Children's Theater of Madison celebrates a banner year. The American Girls Revue dazzled its young audience and proved to be one of CTM's most successful shows ever. The troupe's new version of A Christmas Carol was a nice way to ring in the holiday season. And, yes, you guessed it, more spirited ovations.
The production that had me standing was Children's Theater of Madison's Most Valuable Player. This show took some big risks in order to authentically tell the story of baseball legend Jackie Robinson. Trevon Jackson captured Robinson's determination, and Sam White was perfect as Robinson's mentor, Branch Rickey. Most Valuable Player was an excellent example of a small-scale production done right, showing off Madison's talent with a cast of locals and telling a meaningful story.
Overall, 2011's theater didn't wow me, but I was blown away by the enthusiasm of theatergoers. While I am a bit stingy with my ovations, it's a good thing to see seats filled by excited audiences. Here's hoping that 2012 offers more shows that bring me to my feet.
Katie Reiser
Reflecting on a year's worth of theater and dance, I realize that sometimes it is the overall production that stands out to me, like Forward Theater Company's good-looking, well-acted Moonlight and Magnolias. Sometimes an individual performance moves me, like Molly Shulman's in Mercury Players Theatre's Peep. And on occasion what I remember is the way my state of mind affected my connection to the work, as with Jen-Win Yu Dance's heartbreaking duet "Spiegel im Spiegel" for Collette Stewart and Yun-Chen Liu, which I saw soon after learning that a friend had died.
American Players Theatre is always admirable, and I was lucky to see Tracy Michelle Arnold shine in The Taming of the Shrew as Kate, who was both shrewish and shrewd. More recently, Arnold was good-hearted Della in The Gift of the Magi.
The more I see from UW dance department professors, the more I like. Chris Walker, a compelling performer himself, choreographed the quicksilver "Dubwise," which featured the dancing of Guy Thorne, now a guest lecturer at the UW. I still smile when I think back on that. Thorne's slight frame was made huge on the stage by the sheer force of his talent and power. Li Chiao-Ping's multimedia solo "RE: Joyce" was thoughtful and evocative, like so much of her work. Kate Corby's In Whole or in Part was compelling as it explored themes of genocide and empathy with both rawness and beauty. Corby's intelligence and the work she creates in collaboration with her dancers make her a force to be reckoned with at a national level.
Yu and visiting artist Robin Becker both choreographed works inspired by the David Maraniss book They Marched Into Sunlight, and while Becker's resonated with me more, I imagine both artists made Maraniss proud.

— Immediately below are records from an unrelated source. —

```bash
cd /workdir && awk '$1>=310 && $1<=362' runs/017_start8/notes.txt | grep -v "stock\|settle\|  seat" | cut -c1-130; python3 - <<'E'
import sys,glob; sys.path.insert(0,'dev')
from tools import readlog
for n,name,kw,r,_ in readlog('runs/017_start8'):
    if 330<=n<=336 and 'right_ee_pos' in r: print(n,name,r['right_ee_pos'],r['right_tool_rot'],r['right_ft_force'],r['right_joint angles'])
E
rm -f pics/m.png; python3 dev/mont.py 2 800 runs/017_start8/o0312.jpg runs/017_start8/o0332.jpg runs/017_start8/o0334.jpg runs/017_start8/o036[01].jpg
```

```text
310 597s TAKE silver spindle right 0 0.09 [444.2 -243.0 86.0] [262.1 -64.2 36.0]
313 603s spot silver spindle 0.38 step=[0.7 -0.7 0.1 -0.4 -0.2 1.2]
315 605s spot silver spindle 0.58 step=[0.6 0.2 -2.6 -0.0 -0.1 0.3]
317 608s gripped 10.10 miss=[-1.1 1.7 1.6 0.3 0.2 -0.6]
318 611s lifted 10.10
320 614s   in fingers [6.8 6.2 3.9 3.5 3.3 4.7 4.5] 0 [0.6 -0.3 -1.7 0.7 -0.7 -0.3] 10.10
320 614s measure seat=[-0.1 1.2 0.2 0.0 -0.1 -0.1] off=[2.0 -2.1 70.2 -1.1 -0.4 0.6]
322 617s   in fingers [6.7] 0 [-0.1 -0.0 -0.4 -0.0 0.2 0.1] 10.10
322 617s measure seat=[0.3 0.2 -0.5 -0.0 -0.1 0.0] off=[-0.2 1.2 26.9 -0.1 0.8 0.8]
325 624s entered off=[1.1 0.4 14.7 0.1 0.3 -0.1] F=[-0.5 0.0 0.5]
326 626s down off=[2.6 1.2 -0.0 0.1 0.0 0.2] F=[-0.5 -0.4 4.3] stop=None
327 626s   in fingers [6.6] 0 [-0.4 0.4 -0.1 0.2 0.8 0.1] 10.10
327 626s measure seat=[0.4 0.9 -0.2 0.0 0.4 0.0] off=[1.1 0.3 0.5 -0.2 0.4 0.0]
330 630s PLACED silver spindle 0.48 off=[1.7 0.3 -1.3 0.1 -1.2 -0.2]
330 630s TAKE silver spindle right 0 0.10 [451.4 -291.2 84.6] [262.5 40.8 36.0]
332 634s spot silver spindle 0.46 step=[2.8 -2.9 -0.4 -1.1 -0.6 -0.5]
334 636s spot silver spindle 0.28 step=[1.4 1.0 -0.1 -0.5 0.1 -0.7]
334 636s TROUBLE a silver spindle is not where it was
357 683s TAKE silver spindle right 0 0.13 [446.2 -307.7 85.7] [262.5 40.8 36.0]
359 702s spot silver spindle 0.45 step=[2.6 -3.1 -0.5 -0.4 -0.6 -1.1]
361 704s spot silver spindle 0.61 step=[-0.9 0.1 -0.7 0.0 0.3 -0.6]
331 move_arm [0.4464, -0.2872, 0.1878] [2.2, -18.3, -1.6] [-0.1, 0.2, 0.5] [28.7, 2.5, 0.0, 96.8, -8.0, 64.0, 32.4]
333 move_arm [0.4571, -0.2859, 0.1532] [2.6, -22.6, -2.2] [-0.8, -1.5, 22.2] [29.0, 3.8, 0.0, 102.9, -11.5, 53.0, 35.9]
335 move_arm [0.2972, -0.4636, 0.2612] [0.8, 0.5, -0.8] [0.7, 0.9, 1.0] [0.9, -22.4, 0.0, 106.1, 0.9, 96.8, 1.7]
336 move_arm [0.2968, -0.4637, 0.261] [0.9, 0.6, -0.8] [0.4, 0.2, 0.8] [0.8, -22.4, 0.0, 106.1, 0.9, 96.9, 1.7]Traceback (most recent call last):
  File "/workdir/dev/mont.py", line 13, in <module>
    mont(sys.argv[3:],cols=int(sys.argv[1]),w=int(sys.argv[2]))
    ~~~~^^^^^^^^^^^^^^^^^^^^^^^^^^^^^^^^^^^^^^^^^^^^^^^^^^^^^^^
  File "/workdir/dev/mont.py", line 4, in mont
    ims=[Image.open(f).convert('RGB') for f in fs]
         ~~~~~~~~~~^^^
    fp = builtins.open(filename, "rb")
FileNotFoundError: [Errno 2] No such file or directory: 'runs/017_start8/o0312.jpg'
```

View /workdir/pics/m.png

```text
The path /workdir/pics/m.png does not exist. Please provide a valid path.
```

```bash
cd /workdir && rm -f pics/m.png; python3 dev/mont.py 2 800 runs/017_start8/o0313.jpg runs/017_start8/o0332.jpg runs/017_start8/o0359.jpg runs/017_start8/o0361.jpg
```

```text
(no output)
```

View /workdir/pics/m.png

Four Seasons Theatre's My Fair Lady was a solid show that benefited from excellent work by leading lady Sarah O'Hara as well as a talented supporting cast. The latter included the very rascally Tom Hensen and appropriately uptight Whitney Derendinger.
StageQ's Ghost of a Chance, a Halloween ghost caper set in a lesbian-owned haunted bed-and-breakfast, turned out to be very funny indeed. It made me a big fan of dynamic Laura Varela, who played dual roles as a wealthy grande dame and a Confederate soldier's ghost.
Madison Ballet gave us A Midsummer's Night Dream as a fun spring diversion. Marguerite Luksik as Puck and Jennifer Tierney as Hippolyta were both great, in very different ways.
My review of Mercury Players Theatre's The Last Supper, in which left-wing students kill dinner guests whose views are diametrically opposed, generated more discussion and comments than usual. That made me a bit squeamish. Even though I'm a critic, I realize I can't handle criticism myself.